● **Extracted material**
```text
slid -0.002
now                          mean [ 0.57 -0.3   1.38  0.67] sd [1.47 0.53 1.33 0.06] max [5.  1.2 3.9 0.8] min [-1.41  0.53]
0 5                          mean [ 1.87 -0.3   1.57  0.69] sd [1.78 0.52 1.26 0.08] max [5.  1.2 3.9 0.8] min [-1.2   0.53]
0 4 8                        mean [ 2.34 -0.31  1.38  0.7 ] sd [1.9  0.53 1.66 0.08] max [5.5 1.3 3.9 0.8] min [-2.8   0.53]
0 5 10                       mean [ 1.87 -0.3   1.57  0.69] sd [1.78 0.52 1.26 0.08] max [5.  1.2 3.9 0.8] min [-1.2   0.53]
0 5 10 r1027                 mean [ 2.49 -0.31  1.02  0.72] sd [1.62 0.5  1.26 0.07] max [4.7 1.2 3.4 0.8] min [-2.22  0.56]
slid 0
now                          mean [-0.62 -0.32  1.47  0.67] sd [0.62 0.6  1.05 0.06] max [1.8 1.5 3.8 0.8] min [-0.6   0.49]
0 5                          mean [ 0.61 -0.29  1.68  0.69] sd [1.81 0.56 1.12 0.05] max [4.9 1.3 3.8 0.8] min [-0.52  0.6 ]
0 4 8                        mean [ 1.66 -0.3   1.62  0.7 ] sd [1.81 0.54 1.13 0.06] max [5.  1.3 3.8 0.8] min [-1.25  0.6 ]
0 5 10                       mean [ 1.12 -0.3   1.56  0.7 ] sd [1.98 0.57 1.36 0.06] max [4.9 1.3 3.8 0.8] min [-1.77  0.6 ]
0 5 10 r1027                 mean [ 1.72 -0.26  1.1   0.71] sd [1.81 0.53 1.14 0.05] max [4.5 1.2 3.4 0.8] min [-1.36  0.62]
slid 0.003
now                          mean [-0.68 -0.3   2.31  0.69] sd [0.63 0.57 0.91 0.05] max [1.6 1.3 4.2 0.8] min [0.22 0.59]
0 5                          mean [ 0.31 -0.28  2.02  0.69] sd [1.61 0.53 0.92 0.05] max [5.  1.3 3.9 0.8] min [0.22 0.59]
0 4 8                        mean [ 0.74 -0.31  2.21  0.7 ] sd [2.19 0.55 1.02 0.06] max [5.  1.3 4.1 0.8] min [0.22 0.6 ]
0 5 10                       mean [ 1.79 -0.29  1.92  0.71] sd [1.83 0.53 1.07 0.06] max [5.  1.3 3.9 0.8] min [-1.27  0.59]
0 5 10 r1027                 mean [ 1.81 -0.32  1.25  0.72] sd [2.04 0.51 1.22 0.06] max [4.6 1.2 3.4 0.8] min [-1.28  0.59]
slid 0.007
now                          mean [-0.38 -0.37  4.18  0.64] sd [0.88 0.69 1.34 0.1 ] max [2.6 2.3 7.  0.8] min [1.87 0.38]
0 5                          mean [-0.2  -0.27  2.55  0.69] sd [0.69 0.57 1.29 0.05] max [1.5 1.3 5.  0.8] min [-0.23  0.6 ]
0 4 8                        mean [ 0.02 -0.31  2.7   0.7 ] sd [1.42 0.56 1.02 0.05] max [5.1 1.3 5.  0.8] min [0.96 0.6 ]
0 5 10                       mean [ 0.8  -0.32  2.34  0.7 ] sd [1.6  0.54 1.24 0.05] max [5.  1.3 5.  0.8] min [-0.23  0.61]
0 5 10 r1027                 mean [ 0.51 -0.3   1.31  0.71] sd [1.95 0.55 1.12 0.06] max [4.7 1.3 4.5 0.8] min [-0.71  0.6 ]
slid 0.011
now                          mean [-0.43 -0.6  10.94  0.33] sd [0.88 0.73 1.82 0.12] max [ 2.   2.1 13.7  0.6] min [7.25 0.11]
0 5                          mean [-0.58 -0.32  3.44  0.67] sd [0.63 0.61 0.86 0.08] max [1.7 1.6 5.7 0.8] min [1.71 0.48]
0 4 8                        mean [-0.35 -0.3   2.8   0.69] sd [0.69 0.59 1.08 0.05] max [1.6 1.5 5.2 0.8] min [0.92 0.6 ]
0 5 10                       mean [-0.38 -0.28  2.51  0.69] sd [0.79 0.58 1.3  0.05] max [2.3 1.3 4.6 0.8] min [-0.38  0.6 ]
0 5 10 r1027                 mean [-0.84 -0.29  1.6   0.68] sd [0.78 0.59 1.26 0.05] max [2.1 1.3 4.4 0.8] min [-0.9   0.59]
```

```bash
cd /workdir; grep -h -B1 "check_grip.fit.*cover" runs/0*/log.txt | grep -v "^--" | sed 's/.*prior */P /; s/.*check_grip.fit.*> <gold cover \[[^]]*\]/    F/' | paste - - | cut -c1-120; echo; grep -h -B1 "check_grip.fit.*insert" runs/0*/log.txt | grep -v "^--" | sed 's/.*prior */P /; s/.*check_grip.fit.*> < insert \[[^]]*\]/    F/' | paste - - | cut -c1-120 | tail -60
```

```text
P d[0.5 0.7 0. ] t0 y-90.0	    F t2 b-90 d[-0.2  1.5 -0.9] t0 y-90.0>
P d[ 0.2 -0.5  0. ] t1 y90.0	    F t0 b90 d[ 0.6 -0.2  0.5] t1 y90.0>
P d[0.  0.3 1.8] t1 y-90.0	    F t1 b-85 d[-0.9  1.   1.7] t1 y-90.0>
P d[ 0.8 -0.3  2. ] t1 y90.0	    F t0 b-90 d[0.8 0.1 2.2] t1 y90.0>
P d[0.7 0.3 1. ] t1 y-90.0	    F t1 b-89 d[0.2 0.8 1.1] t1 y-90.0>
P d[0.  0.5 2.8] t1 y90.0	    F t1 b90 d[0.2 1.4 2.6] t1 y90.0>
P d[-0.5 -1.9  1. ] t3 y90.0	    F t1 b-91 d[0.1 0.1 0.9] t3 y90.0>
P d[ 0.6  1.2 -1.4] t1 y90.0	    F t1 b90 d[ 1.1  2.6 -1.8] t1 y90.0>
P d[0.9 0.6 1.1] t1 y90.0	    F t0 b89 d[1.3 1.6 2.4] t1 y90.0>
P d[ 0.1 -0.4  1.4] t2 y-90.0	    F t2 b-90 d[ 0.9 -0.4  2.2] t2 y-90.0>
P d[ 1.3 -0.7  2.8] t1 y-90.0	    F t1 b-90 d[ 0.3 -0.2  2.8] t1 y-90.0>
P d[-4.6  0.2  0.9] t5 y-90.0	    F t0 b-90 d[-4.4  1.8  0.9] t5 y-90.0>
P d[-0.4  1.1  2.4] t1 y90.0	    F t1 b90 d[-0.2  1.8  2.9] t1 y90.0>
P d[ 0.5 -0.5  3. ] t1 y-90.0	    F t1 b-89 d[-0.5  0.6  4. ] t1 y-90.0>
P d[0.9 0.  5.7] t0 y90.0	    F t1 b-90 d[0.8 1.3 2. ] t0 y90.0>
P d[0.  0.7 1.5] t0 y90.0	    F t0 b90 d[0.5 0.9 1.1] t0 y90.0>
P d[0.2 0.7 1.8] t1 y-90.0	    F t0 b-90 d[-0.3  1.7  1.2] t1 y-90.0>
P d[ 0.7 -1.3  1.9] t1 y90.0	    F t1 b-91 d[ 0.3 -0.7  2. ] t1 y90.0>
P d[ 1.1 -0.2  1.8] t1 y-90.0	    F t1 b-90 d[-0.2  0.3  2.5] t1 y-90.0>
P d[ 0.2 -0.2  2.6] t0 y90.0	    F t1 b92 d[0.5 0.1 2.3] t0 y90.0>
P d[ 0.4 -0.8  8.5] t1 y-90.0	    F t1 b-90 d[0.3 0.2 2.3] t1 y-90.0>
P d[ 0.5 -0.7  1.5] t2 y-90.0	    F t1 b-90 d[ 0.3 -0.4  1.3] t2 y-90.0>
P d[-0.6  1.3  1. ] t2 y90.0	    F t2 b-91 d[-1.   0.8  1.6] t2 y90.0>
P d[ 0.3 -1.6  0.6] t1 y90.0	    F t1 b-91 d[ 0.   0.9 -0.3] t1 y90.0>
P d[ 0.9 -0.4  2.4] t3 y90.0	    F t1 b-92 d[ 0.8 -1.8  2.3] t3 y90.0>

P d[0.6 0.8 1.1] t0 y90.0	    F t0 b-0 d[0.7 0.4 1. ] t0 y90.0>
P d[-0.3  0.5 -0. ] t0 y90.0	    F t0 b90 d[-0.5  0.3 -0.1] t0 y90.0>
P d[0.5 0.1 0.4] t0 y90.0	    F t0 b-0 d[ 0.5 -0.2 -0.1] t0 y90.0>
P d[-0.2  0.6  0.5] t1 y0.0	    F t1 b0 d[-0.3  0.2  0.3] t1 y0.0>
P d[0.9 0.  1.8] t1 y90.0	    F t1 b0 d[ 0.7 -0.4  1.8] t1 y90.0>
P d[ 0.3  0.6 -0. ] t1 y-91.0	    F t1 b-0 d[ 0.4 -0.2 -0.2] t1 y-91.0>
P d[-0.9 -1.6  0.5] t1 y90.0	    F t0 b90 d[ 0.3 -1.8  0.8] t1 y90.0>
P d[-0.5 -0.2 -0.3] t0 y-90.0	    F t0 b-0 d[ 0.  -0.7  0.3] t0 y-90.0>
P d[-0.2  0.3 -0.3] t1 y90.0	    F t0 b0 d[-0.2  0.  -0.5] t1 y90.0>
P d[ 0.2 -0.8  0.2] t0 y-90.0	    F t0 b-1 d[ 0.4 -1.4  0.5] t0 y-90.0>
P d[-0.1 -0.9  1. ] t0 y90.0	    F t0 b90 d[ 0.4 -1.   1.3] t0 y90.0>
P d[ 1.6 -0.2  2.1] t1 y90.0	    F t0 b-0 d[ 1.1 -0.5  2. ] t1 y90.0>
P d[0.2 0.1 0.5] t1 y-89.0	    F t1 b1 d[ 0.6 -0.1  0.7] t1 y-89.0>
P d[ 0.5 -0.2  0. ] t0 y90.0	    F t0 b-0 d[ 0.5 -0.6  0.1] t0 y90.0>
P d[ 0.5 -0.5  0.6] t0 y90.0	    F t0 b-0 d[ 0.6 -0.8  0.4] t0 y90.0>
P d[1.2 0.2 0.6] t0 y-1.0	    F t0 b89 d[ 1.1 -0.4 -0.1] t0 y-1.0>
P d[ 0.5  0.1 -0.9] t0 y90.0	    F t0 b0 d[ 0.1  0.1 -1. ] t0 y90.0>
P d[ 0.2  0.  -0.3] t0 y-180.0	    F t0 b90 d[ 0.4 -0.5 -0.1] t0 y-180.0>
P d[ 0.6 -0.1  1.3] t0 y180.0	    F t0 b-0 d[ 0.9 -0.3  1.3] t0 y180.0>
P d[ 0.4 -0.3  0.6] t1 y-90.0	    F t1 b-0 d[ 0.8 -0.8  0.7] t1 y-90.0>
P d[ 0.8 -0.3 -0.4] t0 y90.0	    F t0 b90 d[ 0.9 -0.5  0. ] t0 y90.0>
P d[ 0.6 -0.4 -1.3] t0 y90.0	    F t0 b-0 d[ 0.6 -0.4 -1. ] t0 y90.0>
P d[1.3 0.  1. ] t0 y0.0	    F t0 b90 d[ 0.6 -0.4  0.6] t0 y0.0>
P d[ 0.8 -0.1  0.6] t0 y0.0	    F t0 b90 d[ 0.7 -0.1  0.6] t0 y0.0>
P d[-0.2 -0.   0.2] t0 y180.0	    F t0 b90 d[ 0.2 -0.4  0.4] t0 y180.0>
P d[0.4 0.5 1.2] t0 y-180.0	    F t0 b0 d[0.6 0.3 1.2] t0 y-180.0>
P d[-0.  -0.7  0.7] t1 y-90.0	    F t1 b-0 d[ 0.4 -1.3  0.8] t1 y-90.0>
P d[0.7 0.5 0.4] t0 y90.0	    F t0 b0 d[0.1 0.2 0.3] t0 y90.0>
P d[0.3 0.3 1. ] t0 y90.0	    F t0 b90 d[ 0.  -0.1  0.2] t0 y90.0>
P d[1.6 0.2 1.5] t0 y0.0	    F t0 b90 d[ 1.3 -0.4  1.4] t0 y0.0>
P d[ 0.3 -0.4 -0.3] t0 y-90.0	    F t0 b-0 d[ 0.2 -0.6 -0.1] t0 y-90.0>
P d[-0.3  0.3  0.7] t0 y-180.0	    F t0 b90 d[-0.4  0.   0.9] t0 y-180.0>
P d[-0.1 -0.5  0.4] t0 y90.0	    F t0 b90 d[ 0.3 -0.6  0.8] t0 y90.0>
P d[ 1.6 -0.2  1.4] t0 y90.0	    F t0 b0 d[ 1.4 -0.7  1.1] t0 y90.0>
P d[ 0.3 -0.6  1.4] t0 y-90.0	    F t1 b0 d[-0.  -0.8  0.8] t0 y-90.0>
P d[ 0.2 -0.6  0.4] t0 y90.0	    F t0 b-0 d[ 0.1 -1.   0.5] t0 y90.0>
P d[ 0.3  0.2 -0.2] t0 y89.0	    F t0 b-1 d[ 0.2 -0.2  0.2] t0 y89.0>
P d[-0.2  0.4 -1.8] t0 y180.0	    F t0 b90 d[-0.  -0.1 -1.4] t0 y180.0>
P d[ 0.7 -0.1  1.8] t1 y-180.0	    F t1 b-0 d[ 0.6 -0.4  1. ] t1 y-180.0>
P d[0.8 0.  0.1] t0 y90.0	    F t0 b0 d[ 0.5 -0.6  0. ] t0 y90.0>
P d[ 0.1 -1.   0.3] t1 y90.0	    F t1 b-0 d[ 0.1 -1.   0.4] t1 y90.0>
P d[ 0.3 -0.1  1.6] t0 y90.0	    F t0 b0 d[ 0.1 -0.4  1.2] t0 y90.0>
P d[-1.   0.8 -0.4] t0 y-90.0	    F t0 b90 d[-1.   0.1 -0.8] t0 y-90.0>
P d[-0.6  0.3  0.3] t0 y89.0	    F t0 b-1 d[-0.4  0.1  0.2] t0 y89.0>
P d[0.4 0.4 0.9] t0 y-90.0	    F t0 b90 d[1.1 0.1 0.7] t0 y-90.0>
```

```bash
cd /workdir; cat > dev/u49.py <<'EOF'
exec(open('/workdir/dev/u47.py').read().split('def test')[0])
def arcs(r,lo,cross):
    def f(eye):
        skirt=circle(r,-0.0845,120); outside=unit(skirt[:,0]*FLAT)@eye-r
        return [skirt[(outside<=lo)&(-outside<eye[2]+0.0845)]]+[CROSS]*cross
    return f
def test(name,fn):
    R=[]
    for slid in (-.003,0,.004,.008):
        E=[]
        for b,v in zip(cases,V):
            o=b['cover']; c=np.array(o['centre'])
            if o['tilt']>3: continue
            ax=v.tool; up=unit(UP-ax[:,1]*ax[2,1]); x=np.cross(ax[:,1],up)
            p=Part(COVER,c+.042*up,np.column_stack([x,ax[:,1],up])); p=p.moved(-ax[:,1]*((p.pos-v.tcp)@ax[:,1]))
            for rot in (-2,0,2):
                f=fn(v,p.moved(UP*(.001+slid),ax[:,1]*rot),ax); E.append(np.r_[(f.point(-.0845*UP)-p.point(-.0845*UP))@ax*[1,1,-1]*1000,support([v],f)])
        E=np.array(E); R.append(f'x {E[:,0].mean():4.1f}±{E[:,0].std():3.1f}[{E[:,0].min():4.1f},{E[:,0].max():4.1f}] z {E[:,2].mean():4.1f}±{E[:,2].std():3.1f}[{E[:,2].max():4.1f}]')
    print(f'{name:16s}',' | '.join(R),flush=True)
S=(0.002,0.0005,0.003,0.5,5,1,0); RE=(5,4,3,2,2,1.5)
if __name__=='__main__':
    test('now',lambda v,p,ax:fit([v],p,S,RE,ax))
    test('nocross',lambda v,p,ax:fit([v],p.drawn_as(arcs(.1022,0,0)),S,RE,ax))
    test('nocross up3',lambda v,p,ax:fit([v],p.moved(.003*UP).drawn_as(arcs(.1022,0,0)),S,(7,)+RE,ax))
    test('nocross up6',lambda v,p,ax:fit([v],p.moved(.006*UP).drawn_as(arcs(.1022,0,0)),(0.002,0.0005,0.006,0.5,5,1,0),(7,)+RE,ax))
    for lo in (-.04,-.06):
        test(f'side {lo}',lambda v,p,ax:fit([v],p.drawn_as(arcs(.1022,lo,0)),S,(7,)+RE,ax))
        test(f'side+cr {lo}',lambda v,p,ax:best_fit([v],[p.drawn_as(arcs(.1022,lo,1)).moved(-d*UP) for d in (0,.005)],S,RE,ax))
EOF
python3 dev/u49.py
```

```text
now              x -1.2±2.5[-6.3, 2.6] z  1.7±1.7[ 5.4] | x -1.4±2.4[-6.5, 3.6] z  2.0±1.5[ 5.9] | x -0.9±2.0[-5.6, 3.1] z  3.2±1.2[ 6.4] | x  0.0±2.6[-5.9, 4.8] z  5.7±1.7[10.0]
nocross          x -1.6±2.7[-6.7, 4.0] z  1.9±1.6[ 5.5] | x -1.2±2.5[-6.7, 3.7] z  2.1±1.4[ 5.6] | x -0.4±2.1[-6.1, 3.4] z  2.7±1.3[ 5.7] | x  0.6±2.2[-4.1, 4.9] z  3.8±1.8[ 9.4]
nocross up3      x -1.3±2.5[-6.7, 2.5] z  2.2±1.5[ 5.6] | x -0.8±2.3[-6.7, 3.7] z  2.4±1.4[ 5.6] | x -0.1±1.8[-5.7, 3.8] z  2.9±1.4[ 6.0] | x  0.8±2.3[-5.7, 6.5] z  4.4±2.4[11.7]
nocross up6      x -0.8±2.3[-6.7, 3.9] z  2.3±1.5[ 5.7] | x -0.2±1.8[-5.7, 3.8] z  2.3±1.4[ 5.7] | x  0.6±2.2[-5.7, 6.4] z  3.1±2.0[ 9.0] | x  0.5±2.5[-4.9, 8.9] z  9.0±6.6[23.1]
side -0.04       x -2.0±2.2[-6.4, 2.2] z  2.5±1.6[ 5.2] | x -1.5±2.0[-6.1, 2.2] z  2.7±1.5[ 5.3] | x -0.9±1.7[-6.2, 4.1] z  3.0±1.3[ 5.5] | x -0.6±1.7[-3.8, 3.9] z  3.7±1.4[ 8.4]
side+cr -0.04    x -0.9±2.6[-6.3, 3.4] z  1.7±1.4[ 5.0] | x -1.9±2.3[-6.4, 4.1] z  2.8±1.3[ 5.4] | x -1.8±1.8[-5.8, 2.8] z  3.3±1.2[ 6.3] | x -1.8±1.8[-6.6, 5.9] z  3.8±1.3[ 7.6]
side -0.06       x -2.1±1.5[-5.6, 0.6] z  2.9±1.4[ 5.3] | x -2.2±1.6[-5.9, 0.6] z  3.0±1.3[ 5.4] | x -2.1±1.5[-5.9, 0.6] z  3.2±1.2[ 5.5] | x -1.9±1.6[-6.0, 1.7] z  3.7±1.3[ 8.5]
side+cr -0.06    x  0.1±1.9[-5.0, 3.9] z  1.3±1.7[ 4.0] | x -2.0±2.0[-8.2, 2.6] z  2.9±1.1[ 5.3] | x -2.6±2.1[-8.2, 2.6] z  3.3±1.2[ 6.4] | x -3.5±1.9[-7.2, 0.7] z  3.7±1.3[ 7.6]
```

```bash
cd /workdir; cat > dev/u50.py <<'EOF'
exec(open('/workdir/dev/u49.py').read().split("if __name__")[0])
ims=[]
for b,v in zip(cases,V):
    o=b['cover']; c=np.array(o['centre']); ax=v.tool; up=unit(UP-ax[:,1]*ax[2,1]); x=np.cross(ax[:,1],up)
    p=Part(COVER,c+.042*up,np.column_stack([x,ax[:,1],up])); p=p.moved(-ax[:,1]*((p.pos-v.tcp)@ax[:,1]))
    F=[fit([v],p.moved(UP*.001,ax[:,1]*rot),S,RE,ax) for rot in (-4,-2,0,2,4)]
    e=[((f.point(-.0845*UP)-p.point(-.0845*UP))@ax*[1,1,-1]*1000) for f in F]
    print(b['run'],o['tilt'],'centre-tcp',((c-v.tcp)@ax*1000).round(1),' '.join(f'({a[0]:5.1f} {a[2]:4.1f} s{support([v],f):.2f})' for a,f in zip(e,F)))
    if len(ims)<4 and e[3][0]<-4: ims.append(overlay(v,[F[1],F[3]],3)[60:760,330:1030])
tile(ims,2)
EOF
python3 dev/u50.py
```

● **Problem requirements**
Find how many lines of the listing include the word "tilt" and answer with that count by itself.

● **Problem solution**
2